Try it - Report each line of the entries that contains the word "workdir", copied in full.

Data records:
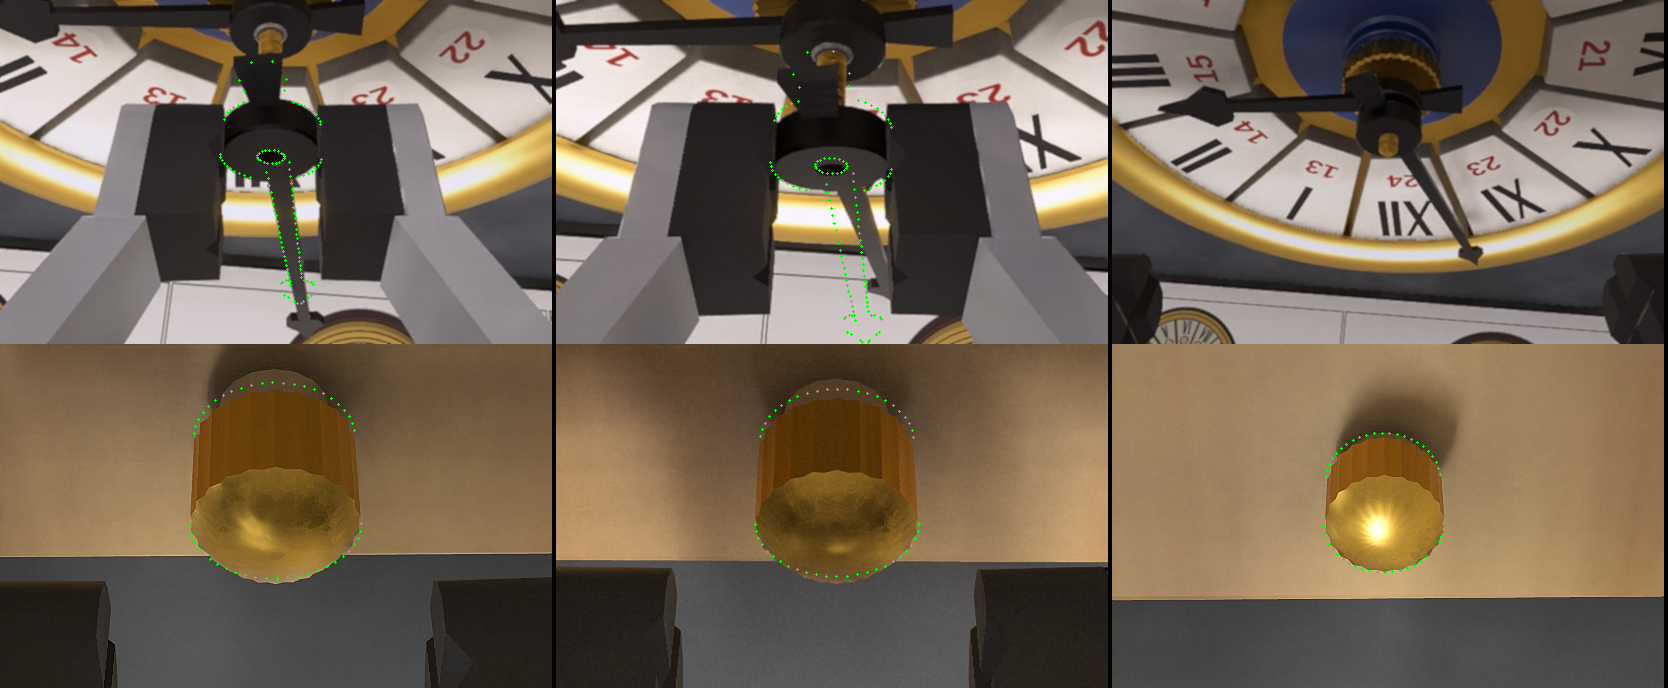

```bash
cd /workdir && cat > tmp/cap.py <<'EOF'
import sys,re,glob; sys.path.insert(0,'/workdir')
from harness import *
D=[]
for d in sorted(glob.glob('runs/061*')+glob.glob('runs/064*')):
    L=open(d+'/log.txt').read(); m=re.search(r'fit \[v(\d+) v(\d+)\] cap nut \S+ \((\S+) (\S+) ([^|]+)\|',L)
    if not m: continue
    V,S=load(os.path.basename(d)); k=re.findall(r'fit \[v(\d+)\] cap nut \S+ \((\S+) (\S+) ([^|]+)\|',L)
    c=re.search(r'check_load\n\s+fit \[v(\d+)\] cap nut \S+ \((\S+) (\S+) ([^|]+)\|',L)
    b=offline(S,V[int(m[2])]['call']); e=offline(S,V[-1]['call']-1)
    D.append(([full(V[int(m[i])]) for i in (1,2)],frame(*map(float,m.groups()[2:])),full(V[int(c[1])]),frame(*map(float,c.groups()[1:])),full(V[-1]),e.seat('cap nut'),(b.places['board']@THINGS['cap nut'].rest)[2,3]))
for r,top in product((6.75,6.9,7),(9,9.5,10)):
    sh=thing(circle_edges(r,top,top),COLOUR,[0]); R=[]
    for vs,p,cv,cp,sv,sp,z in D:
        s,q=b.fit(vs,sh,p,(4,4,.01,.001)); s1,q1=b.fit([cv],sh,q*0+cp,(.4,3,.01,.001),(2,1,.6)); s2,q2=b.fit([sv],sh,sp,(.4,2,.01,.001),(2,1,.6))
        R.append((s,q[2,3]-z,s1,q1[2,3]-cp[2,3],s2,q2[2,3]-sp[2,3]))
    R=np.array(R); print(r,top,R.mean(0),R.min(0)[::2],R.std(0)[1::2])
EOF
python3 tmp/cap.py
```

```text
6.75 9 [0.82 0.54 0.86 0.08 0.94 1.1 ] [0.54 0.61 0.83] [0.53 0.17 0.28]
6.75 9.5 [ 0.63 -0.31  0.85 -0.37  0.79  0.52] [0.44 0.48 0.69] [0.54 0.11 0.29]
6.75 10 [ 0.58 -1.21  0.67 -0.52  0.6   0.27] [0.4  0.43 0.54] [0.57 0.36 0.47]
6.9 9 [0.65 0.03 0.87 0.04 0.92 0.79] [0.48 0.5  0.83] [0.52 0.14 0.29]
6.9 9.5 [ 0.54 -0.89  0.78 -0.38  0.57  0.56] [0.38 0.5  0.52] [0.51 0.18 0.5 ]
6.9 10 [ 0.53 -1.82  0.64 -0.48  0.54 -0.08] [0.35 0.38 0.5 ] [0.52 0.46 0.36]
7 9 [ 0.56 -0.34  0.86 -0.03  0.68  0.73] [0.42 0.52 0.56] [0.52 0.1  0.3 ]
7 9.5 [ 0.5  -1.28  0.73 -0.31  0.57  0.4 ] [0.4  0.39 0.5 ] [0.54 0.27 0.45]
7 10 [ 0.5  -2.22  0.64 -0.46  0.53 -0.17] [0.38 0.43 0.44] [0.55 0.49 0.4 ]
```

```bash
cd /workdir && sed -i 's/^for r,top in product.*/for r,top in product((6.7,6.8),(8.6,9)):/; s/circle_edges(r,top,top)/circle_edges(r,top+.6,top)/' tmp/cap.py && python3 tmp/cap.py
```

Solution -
cd /workdir && cat > tmp/cap.py <<'EOF'
import sys,re,glob; sys.path.insert(0,'/workdir')
cd /workdir && sed -i 's/^for r,top in product.*/for r,top in product((6.7,6.8),(8.6,9)):/; s/circle_edges(r,top,top)/circle_edges(r,top+.6,top)/' tmp/cap.py && python3 tmp/cap.py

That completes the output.